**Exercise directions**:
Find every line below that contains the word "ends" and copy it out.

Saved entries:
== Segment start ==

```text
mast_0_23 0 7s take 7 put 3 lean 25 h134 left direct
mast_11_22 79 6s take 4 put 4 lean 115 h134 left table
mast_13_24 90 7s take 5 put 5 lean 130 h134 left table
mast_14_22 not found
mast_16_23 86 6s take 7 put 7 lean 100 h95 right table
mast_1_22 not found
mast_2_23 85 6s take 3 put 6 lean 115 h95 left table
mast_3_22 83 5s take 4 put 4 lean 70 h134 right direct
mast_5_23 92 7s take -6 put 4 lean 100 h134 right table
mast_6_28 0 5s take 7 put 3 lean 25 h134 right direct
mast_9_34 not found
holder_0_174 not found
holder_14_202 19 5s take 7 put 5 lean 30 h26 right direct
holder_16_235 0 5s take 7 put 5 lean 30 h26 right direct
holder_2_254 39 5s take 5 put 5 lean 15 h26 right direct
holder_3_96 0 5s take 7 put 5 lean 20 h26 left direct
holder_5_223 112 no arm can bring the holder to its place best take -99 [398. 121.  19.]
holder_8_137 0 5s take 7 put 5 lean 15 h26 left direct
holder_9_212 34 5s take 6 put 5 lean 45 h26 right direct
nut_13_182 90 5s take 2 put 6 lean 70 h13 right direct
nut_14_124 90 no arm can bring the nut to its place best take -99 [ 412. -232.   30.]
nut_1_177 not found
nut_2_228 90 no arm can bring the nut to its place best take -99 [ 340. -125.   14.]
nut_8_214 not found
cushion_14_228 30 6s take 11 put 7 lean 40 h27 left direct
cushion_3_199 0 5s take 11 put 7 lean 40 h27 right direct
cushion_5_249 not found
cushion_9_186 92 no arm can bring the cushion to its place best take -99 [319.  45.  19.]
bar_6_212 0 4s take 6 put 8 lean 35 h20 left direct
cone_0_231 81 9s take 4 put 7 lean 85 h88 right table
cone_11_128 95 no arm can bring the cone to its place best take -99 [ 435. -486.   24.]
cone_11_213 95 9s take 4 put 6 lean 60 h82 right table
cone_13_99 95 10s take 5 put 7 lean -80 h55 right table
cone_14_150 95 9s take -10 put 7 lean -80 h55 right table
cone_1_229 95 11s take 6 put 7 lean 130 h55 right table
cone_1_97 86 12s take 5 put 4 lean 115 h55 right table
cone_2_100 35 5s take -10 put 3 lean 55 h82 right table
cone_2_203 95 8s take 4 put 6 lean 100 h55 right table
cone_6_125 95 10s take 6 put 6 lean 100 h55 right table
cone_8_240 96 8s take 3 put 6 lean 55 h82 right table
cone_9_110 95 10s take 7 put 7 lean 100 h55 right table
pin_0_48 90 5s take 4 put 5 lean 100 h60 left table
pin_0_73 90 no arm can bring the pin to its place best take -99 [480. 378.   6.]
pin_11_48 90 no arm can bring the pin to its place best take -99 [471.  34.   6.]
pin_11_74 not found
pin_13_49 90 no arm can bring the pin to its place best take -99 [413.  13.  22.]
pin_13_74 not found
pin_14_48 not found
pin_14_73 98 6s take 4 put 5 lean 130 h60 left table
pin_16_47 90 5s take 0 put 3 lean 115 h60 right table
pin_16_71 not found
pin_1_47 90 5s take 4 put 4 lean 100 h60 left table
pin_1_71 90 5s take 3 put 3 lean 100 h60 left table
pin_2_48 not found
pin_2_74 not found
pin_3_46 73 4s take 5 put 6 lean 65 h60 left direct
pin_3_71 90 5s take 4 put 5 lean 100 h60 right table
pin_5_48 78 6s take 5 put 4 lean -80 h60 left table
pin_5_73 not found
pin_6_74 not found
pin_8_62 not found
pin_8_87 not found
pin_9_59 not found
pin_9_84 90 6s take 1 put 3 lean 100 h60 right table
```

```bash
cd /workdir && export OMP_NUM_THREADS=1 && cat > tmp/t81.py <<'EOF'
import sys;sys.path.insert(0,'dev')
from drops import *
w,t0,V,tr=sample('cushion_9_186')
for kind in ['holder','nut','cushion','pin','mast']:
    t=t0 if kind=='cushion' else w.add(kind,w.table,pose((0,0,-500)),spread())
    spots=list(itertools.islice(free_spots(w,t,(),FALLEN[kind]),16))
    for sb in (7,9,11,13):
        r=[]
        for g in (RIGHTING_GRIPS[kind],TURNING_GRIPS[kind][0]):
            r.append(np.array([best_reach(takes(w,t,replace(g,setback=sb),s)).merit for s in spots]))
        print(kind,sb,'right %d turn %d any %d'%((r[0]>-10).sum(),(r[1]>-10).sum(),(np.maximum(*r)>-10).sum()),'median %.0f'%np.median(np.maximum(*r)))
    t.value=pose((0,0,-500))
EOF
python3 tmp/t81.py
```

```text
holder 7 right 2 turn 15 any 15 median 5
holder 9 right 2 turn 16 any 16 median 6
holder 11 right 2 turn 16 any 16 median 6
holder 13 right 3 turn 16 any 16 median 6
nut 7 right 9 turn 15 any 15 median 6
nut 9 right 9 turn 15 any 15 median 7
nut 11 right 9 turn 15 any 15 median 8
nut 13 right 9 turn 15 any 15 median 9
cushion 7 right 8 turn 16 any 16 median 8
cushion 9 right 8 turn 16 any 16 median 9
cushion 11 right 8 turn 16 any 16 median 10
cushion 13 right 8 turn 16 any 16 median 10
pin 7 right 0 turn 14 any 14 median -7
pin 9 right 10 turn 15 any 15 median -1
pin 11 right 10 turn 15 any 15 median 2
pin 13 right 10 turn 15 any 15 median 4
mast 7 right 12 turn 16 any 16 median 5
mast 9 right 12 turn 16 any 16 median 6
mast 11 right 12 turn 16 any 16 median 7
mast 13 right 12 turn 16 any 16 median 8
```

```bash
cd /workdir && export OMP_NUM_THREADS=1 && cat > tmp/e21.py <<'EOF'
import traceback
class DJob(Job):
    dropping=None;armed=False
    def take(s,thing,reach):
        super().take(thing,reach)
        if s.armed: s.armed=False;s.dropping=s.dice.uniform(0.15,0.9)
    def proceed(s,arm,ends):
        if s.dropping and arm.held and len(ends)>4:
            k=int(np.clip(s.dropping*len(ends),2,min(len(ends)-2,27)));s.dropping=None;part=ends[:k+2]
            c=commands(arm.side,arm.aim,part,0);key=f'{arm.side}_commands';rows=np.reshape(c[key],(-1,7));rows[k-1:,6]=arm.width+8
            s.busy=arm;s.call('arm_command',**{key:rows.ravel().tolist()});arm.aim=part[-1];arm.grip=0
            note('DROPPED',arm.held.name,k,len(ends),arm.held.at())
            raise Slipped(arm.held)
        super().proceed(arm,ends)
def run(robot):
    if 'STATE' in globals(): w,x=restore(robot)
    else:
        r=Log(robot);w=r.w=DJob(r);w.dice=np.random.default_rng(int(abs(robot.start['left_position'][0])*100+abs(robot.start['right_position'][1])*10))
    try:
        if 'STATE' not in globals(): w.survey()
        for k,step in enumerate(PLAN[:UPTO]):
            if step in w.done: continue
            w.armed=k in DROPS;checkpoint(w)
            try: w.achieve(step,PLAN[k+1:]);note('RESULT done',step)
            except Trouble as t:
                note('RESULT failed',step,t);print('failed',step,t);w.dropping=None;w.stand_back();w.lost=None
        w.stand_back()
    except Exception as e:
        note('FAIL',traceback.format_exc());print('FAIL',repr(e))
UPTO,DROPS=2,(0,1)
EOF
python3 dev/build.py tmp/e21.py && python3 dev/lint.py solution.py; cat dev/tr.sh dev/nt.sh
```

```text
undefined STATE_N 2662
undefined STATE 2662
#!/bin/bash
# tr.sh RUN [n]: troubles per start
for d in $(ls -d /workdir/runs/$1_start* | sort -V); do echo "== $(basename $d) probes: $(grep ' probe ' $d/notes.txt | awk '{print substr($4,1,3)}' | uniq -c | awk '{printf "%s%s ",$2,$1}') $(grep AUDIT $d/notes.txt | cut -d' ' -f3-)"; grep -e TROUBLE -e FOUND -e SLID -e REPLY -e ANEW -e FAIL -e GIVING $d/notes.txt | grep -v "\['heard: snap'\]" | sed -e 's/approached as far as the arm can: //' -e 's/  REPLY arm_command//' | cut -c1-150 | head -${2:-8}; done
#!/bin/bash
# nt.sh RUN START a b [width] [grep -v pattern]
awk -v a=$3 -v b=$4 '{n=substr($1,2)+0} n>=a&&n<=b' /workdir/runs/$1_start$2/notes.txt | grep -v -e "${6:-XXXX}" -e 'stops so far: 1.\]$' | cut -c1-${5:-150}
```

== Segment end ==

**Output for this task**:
    def proceed(s,arm,ends):
        if s.dropping and arm.held and len(ends)>4:
            k=int(np.clip(s.dropping*len(ends),2,min(len(ends)-2,27)));s.dropping=None;part=ends[:k+2]
            note('DROPPED',arm.held.name,k,len(ends),arm.held.at())
        super().proceed(arm,ends)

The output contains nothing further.